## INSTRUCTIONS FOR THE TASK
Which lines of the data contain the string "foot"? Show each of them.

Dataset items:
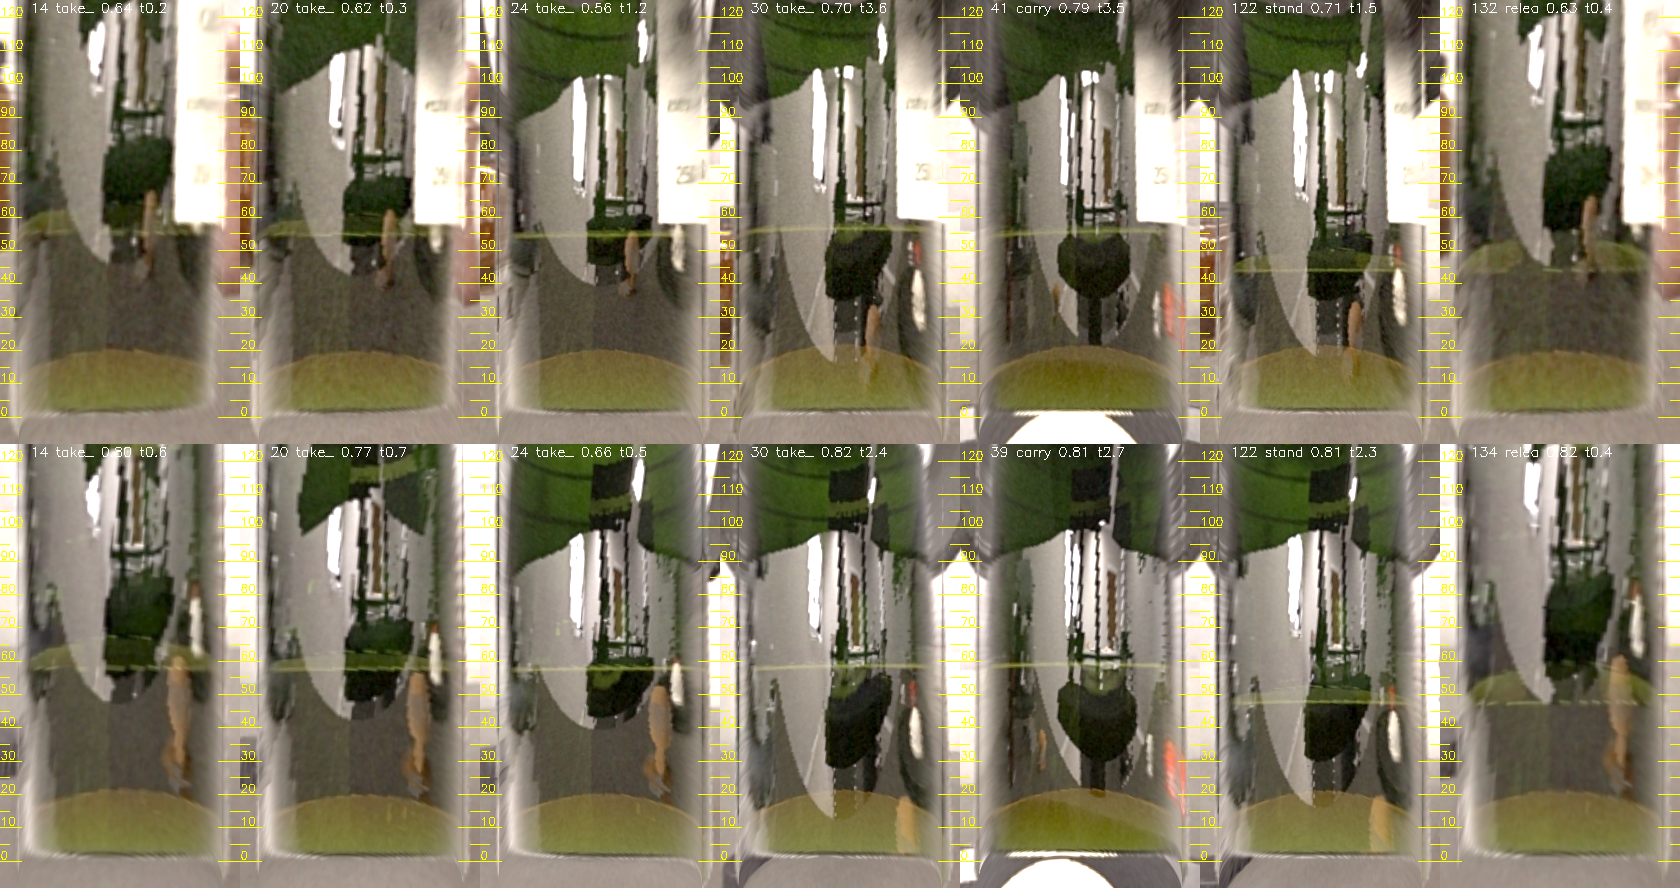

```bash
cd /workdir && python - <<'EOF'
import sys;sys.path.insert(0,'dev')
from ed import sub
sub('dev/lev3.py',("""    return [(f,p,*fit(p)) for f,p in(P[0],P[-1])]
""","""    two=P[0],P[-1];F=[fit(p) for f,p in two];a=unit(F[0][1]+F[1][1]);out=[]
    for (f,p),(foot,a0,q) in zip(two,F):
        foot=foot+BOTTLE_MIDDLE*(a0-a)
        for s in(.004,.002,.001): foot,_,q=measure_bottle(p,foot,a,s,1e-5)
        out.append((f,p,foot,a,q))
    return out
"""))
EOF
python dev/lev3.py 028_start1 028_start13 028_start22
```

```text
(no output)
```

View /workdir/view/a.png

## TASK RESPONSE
    for (f,p),(foot,a0,q) in zip(two,F):
        foot=foot+BOTTLE_MIDDLE*(a0-a)
        for s in(.004,.002,.001): foot,_,q=measure_bottle(p,foot,a,s,1e-5)
        out.append((f,p,foot,a,q))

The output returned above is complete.